L’articolo indaga le potenzialità narrative della rappresentazione dell’inespressività femminile fra pittura, cinema, letteratura e fotografia. Si rintraccia la persistenza di una specifica iconografia, in cui viene raffigurato un soggetto femminile dallo sguardo generalmente inespressivo e in cui proprio l’inespressività del volto si fa fulcro nevralgico della rappresentazione. Accompagnata da una gestualità ripetitiva, l’inespressività si carica di una componente tanto narrativa quanto emotiva tale da portare alla definizione di una vera e propria Pathosformel. Viene proposto un excursus interpretativo sull’evoluzione di questa immagine a partire da un paradigma pittorico che si afferma con la pittura impressionista e post-impressionista del secondo Ottocento, sino ad uno più propriamente cinematografico. L’attenzione si focalizza soprattutto su questa seconda fase, analizzando le potenzialità narrative dell’inquadratura cinematografica all’interno di linguaggi non cinematografici attraverso l’analisi di alcuni case studies: l’opera pittorica di Edward Hopper, il romanzo Tra donne sole (1949) di Cesare Pavese e la serie di fotografie Untitled Film Stills (1977-80) di Cindy Sherman.

This article aims at investigating the narrative potential of the female expressionless across painting, cinema, literature and photography. A specific iconography will be retraced: the representation of a female subject characterized by an expressionless gaze. Usually accompanied by a repetitive gesture, the expressionless gaze becomes the very core of the representation, thus conveying narrative and emotional components.

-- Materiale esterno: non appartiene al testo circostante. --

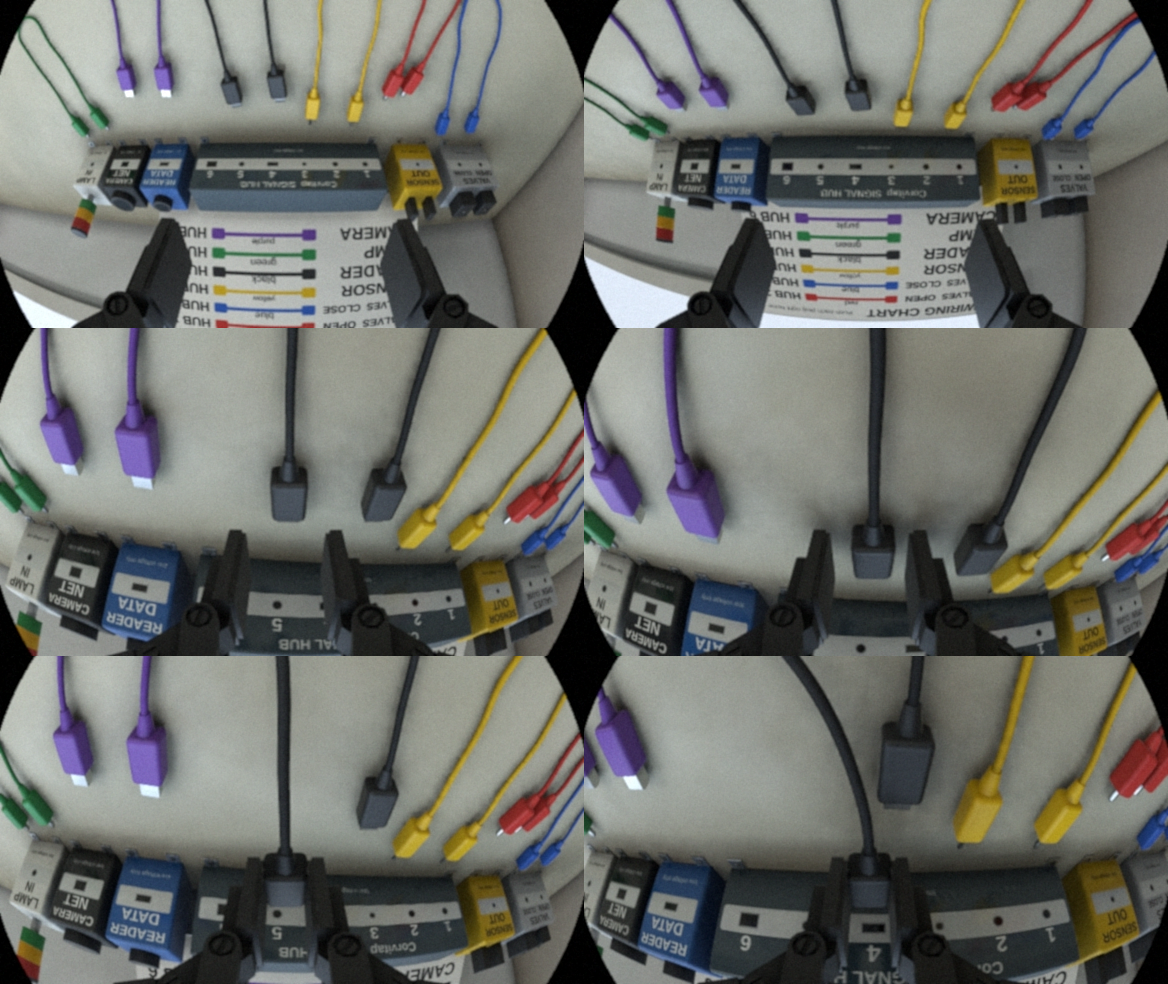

In light of this, the iconography of female expressionless will be defined as a Pathosformel. The article will provide an overview of the representation of female expressionless between two different paradigms: the first is a pictorial one, and it established in Impressionist and Post-impressionist paintings; the second is a more cinematic one, and it will be the major focus of the article. The narrative use of cinematic frames will be related to the representation of female expressionless in non-cinematic media, such as painting, literature and photography. The analysis will focus on three case studies: Edward Hopper’s works of art, the novel Tra donne sole by Cesare Pavese, and the photographic series Untitled Film Stills by Cindy Sherman. 

All’interno di questo articolo intraprenderemo un percorso di indagine sulle potenzialità narrative di un’immagine diffusa in mezzi artistici differenti: la raffigurazione di un soggetto femminile dallo sguardo generalmente inespressivo, in cui proprio l’inespressività del volto diventa fulcro nevralgico della rappresentazione. Caratterizzata da una gestualità ripetitiva, questa immagine si carica di tratti narrativi ed emotivi tali da condurci alla definizione di un’autentica Pathosformel.

Attraverso un excursus sull’evoluzione di questa immagine, ci muoveremo a partire da un paradigma pittorico, affermatosi con la pittura impressionista e post-impressionista del secondo Ottocento, per arrivare ad uno più propriamente cinematografico. Ci concentreremo soprattutto su questa seconda fase, in cui emergono le potenzialità narrative dell’inquadratura cinematografica all’interno di linguaggi non cinematografici, come la pittura, la letteratura e la fotografia. Verranno presi in esame alcuni case studies, in particolare l’opera pittorica di Edward Hopper, il romanzo Tra donne sole (1949) di Cesare Pavese e la serie di fotografie Untitled Film Stills (1977-80) di Cindy Sherman.

L’analisi degli elementi compositivi delle immagini avverrà in un’ottica culturale, con l’obiettivo di farne emergere le componenti narrative. Un discorso sulla rappresentazione del femminile all’interno della modernità accompagnerà tutta la riflessione: metteremo in relazione le immagini analizzate con i processi di emancipazione femminile in atto fra la fine dell’Ottocento e il Novecento, rintracciandone i diversi paradigmi rappresentativi.